Insmed announced the design for the upcoming ASPEN trial and outlined plans to develop the therapy in other neutrophil-mediated diseases during the company’s virtual Research & Development Day on Sept. 30.
“We believe brensocatib, our DPP1 inhibitor, offers an entirely new approach to address a wide array of neutrophil-mediated diseases. We plan to build upon our early leadership position in this space with our anticipated near-term registrational study in [non-CF bronchiectasis, followed by a new development program in cystic fibrosis and plans to explore other opportunities,” Will Lewis, chairman and CEO of Insmed, said in a press release.
The trial, which is intended to provide data to support regulatory approval, will consist of a screening period of up to six weeks, followed by a one-year treatment period, and four weeks off treatment. During screening, participants will be classified by geographic location, presence of Pseudomonas aeruginosa, and the number of exacerbations — or sudden worsening of symptoms — in the previous year.
The study is expected to have 1,620 participants who will be randomly assigned to receive once-daily oral doses of 10 mg of brensocatib, 25 mg of brensocatib, or a placebo for the duration of the treatment period.
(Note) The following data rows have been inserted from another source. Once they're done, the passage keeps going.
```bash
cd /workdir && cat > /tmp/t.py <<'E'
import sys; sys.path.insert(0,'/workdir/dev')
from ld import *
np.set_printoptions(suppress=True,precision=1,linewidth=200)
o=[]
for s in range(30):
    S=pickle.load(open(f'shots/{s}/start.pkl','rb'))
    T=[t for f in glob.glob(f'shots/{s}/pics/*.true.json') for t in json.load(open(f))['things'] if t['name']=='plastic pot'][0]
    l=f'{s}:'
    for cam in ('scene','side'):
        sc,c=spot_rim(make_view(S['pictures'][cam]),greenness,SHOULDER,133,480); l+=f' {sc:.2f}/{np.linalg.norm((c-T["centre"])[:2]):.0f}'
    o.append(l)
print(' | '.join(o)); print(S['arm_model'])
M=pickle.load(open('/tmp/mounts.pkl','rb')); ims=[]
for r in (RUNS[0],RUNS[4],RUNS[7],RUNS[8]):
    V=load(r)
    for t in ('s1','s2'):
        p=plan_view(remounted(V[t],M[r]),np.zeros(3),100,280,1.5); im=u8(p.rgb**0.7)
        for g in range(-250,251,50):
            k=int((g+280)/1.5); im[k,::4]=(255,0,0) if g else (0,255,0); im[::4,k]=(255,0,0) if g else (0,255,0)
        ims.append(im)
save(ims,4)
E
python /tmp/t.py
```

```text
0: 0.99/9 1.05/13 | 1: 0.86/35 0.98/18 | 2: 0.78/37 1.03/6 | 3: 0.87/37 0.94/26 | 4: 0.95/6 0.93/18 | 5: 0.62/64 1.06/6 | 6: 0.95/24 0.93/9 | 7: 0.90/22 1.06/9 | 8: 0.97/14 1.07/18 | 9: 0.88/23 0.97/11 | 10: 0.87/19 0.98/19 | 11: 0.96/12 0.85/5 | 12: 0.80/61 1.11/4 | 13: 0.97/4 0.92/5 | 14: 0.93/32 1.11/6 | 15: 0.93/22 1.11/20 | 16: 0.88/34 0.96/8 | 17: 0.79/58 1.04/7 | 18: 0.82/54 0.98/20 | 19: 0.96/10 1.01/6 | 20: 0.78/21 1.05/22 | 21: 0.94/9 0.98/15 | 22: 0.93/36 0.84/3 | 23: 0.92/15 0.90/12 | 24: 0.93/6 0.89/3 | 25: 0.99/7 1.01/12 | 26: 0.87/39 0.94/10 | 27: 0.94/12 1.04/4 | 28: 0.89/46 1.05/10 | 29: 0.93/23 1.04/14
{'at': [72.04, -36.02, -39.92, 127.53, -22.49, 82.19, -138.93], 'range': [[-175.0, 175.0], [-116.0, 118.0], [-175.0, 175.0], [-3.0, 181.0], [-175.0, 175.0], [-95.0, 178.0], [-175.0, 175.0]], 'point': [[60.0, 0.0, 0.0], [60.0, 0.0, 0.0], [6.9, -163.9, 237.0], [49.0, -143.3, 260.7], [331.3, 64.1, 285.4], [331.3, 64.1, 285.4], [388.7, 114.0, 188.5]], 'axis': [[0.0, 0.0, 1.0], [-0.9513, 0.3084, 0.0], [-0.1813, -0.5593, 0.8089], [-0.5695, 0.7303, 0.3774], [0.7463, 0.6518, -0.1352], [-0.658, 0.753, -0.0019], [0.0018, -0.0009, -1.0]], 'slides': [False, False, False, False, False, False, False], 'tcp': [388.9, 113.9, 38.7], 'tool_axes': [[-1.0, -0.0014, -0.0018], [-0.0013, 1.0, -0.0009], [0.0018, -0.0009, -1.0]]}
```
The trial will be carried out at roughly 480 sites in 36 countries.
ASPEN’s goal is to determine if brensocatib reduces the rate of pulmonary exacerbations and increases the time to first exacerbation, the proportion of patients who remain free of exacerbations over the treatment period, and the volume of air a patient can exhale from the lungs in one second — forced expiratory volume in one second.
In non-CF bronchiectasis, immune cells called neutrophils are activated by the protein dipeptidyl peptidase 1 (DPP1) and release enzymes that damage the lungs. Brensocatib acts by blocking DPP1 and preventing neutrophil activation.
In a Phase 2 trial called WILLOW (NCT03218917), treatment with brensocatib reduced the risk and rate of exacerbations in adults with non-CF bronchiectasis, regardless of patient age or clinical history. Earlier this year, brensocatib was granted breakthrough therapy designation by the FDA based on results from the 24-week WILLOW study.